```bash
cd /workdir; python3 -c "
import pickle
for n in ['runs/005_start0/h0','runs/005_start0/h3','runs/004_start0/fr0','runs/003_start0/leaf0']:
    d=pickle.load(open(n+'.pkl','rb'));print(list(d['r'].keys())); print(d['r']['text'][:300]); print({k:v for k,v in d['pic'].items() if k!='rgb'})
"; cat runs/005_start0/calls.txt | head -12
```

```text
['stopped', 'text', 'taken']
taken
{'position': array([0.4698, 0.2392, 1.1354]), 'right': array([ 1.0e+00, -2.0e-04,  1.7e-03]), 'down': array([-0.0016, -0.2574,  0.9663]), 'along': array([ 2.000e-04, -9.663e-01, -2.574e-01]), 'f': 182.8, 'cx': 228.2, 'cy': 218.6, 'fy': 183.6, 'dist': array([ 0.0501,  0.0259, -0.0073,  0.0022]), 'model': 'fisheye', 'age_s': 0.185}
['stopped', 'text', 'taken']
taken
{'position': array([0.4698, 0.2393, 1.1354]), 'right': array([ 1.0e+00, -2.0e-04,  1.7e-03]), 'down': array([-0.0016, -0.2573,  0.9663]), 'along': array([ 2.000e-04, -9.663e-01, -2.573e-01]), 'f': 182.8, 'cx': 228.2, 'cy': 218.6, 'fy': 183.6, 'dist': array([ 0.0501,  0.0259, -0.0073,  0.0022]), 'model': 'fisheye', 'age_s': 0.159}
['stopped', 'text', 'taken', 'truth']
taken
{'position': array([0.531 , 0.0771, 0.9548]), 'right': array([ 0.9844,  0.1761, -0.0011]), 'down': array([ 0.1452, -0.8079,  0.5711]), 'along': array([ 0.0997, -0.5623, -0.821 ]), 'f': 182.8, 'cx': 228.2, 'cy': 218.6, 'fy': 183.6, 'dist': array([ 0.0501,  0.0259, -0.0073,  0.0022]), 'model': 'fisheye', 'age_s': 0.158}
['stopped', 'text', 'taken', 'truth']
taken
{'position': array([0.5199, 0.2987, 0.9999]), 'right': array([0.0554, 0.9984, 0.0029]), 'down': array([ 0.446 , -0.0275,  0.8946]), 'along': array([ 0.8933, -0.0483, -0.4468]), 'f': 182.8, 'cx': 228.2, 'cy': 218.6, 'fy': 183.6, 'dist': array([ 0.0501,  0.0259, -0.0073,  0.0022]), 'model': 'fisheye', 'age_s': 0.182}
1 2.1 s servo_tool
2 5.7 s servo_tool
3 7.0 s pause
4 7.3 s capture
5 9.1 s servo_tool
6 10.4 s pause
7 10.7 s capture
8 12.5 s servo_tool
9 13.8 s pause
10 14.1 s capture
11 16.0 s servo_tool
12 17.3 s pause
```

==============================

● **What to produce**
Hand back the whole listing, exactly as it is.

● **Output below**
```bash
cd /workdir; python3 -c "
import pickle
for n in ['runs/005_start0/h0','runs/005_start0/h3','runs/004_start0/fr0','runs/003_start0/leaf0']:
    d=pickle.load(open(n+'.pkl','rb'));print(list(d['r'].keys())); print(d['r']['text'][:300]); print({k:v for k,v in d['pic'].items() if k!='rgb'})
"; cat runs/005_start0/calls.txt | head -12
```

```text
['stopped', 'text', 'taken']
taken
{'position': array([0.4698, 0.2392, 1.1354]), 'right': array([ 1.0e+00, -2.0e-04,  1.7e-03]), 'down': array([-0.0016, -0.2574,  0.9663]), 'along': array([ 2.000e-04, -9.663e-01, -2.574e-01]), 'f': 182.8, 'cx': 228.2, 'cy': 218.6, 'fy': 183.6, 'dist': array([ 0.0501,  0.0259, -0.0073,  0.0022]), 'model': 'fisheye', 'age_s': 0.185}
['stopped', 'text', 'taken']
taken
{'position': array([0.4698, 0.2393, 1.1354]), 'right': array([ 1.0e+00, -2.0e-04,  1.7e-03]), 'down': array([-0.0016, -0.2573,  0.9663]), 'along': array([ 2.000e-04, -9.663e-01, -2.573e-01]), 'f': 182.8, 'cx': 228.2, 'cy': 218.6, 'fy': 183.6, 'dist': array([ 0.0501,  0.0259, -0.0073,  0.0022]), 'model': 'fisheye', 'age_s': 0.159}
['stopped', 'text', 'taken', 'truth']
taken
{'position': array([0.531 , 0.0771, 0.9548]), 'right': array([ 0.9844,  0.1761, -0.0011]), 'down': array([ 0.1452, -0.8079,  0.5711]), 'along': array([ 0.0997, -0.5623, -0.821 ]), 'f': 182.8, 'cx': 228.2, 'cy': 218.6, 'fy': 183.6, 'dist': array([ 0.0501,  0.0259, -0.0073,  0.0022]), 'model': 'fisheye', 'age_s': 0.158}
['stopped', 'text', 'taken', 'truth']
taken
{'position': array([0.5199, 0.2987, 0.9999]), 'right': array([0.0554, 0.9984, 0.0029]), 'down': array([ 0.446 , -0.0275,  0.8946]), 'along': array([ 0.8933, -0.0483, -0.4468]), 'f': 182.8, 'cx': 228.2, 'cy': 218.6, 'fy': 183.6, 'dist': array([ 0.0501,  0.0259, -0.0073,  0.0022]), 'model': 'fisheye', 'age_s': 0.182}
1 2.1 s servo_tool
2 5.7 s servo_tool
3 7.0 s pause
4 7.3 s capture
5 9.1 s servo_tool
6 10.4 s pause
7 10.7 s capture
8 12.5 s servo_tool
9 13.8 s pause
10 14.1 s capture
11 16.0 s servo_tool
12 17.3 s pause
```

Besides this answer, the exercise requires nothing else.